Poucos, muitos, pulsos que pulsam. Ampliações que desorganizam o que comumente estamos acostumados a delimitar entre “normal” e monstruoso; humano e inumano. Juntemos a essas perambulações os super-heróis e suas angústias em des-limitar o que seria o “super”, esse dom, gift, presente com o qual a humanidade é rasurada e seu corpo desfeito. Mutantes de X-Men, por exemplo. Jorge Coli nos diz sobre o final do primeiro filme da série: “A luta travada dentro e fora da Estátua da Liberdade, numa seqüência de antologia, é grandemente simbólica. Ela não significa, como para outros super-heróis, o combate do bem contra o mal, em benefício do mundo ‘livre'. Ela faz surgir a questão: de que liberdade se trata? Esses super-heróis não vêm do espaço nem adquiriram poderes por acidentes. São humanos que evoluíram de modo superior e aberrante. É a origem humana que faz deles objeto de preconceito e que os obriga a dissimular a própria superioridade. Fora dos eixos comuns e normais, lutam entre si, na busca de um equilíbrio possível”1.

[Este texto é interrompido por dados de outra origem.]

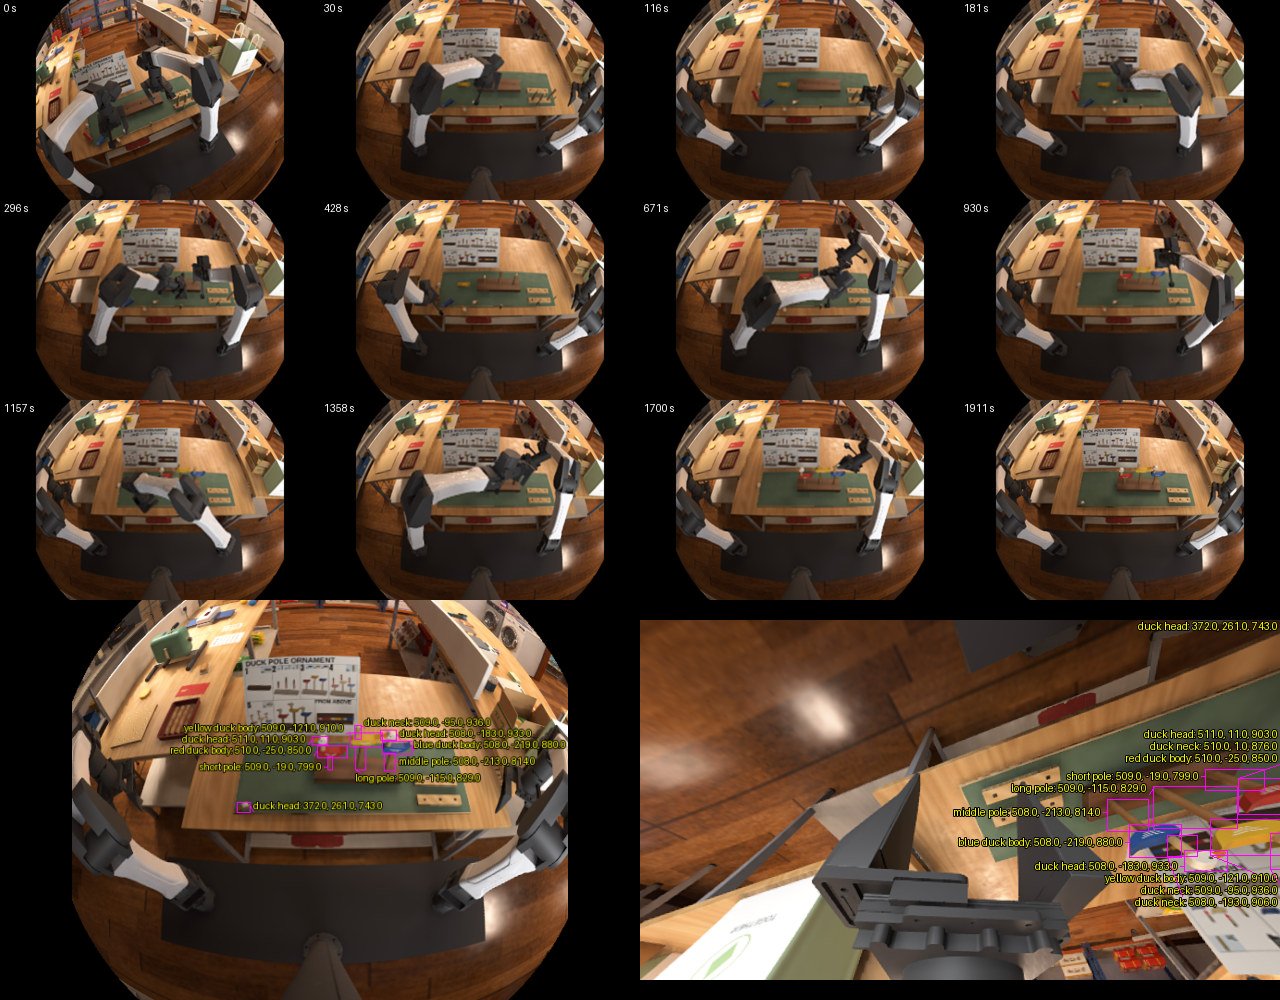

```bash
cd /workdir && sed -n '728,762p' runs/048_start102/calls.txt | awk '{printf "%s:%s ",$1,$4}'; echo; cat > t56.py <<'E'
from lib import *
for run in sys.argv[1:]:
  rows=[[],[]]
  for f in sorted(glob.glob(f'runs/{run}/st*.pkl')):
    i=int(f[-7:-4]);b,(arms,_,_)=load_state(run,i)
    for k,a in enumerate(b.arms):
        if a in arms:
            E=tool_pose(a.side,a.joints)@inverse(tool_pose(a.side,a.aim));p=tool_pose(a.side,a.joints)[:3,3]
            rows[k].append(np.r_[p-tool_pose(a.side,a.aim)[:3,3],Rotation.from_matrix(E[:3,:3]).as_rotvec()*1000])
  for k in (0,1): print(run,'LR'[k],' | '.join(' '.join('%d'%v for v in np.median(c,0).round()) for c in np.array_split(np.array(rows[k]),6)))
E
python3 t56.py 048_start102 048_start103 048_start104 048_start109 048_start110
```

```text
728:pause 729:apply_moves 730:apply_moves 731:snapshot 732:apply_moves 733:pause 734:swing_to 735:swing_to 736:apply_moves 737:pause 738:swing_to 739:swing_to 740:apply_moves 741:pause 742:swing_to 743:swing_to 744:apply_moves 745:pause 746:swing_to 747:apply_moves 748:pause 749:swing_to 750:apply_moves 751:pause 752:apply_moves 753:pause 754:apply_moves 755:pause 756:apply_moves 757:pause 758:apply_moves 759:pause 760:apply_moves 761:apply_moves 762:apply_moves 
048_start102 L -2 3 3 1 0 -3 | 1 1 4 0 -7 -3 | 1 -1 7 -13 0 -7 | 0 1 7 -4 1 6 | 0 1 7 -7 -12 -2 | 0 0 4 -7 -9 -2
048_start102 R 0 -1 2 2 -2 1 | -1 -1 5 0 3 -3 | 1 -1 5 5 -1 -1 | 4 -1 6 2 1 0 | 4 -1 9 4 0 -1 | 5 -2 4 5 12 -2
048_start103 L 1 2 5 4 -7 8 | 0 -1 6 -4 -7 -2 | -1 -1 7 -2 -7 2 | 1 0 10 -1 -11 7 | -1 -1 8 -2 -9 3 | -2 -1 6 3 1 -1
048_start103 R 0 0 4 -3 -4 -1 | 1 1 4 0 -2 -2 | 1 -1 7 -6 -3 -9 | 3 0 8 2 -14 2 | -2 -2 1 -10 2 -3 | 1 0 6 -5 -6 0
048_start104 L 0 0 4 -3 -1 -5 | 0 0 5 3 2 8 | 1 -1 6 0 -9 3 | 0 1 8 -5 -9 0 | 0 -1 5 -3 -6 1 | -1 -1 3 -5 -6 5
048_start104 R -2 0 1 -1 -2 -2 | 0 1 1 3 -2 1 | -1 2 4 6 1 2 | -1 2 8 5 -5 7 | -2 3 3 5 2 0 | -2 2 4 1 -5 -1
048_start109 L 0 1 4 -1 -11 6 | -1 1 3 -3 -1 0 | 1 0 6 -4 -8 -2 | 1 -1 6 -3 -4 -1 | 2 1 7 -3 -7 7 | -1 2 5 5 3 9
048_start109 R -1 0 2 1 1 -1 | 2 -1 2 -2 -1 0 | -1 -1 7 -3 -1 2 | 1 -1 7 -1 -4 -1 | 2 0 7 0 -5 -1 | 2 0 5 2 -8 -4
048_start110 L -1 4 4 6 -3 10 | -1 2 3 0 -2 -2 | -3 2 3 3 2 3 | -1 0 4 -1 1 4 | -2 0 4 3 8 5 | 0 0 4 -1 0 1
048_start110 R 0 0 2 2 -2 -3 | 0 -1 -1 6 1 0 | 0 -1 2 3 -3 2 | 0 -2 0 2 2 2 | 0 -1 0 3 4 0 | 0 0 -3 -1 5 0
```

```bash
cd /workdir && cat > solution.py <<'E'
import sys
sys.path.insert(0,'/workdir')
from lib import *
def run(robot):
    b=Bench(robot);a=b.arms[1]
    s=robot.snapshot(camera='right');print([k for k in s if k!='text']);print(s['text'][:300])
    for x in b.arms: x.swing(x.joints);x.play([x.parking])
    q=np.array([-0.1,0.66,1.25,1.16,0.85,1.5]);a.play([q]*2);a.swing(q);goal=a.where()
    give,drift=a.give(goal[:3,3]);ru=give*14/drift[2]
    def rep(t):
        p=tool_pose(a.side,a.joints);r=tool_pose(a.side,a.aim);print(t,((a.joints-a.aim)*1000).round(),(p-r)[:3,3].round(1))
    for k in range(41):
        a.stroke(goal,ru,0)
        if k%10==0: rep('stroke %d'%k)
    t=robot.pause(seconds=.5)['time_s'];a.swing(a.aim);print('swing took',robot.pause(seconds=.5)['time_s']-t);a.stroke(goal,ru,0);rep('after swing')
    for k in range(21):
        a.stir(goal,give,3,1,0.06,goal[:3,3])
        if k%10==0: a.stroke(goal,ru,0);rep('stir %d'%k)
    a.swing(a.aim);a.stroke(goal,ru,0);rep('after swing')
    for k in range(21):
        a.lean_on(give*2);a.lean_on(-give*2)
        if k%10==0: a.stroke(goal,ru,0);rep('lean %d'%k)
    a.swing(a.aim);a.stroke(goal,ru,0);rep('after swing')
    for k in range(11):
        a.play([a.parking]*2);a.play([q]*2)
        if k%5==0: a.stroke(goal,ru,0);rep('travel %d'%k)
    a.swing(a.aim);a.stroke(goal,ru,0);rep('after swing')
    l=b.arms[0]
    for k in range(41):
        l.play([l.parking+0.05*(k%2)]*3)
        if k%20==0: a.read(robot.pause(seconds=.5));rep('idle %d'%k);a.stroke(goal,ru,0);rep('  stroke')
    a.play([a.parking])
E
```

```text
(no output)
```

Que tensões seriam esgarçadas na busca desse equilíbrio? Talvez o desejo de alguns super-heróis (Os mutantes? Os humanos “normais”?) em “tornarem-se mais humanos” e “menos super”, relacione-se ao estranhamento que eles causam nos “humanos normais”. Estranhamento que transita ambígua e intensamente da admiração à repulsa. Como os super-heróis não escolheram ser portadores desse “super” buscam, desesperadamente, mantê-lo em segredo sem querer ser o hospedeiro desse dom. Parecem hospedar sua estranheza na inviolabilidade do “super” e não na demarcação da rostidade de um humano. Rostidade que quer ser fixada em identidade, marcada por limites e fronteiras explícitas, que não deixam dúvidas. Por exemplo, que visibilidade pretendia Isabelle Dinoire, a primeira pessoa a realizar um transplante de rosto? Por que tanta especulação pela mudança de um simples pedaço de pele em sua face? Isabelle concedeu sua primeira entrevista na cidade francesa de Amiens, dizendo-se muito feliz porque agora tem “um rosto como todo mundo”2. Qual seria o rosto de todo mundo? O rosto azul peludo de Sully ou o imenso olho de seu amigo? Depois de morto e tendo a pele extraída, não pareceríamos todos/as plastinados em composição?

Parece-me, Isabelle, que a esse rosto de todo mundo não se lhe permite uma replicação sem original nem cópia que você escancara, que desmorona a tão pretendida rostidade/identidade de cada ser/sujeito/humano e, consequentemente, não monstruoso. O que provavelmente ocorre com o “rosto de todo mundo” é uma ensandecida busca pelo rosto original, que presentearia aos demais seres humanos semelhanças a essa rostidade – rosto cópia – nunca chegando ao topo d'O Rosto, mas nunca correndo o risco de degradação da queda. Assim, ex-cancarar, isso é, desmontar uma suposta CARA HUMANA do nosso corpo produz deslizamentos e fluxos criativos em uma política de resistência à absolutização das classificações, das comparações, dos regimentos éticos e morais. Apostar em intensidades das palavras que tentam apresentar e explicar o inenarrável – a experiência do encontro.


Elenise Cristina Pires de Andrade é p
rofessora e coordenadora do curso de pedagogia das Faculdades Network, Nova Odessa-SP.

1 Trechos do texto “Ser parido aos pedaços”, publicado no Jornal Folha de S. Paulo de 10/09/2000, referindo-se à produção cinematográfica X-Men, o filme, dirigido por Bryan Singer.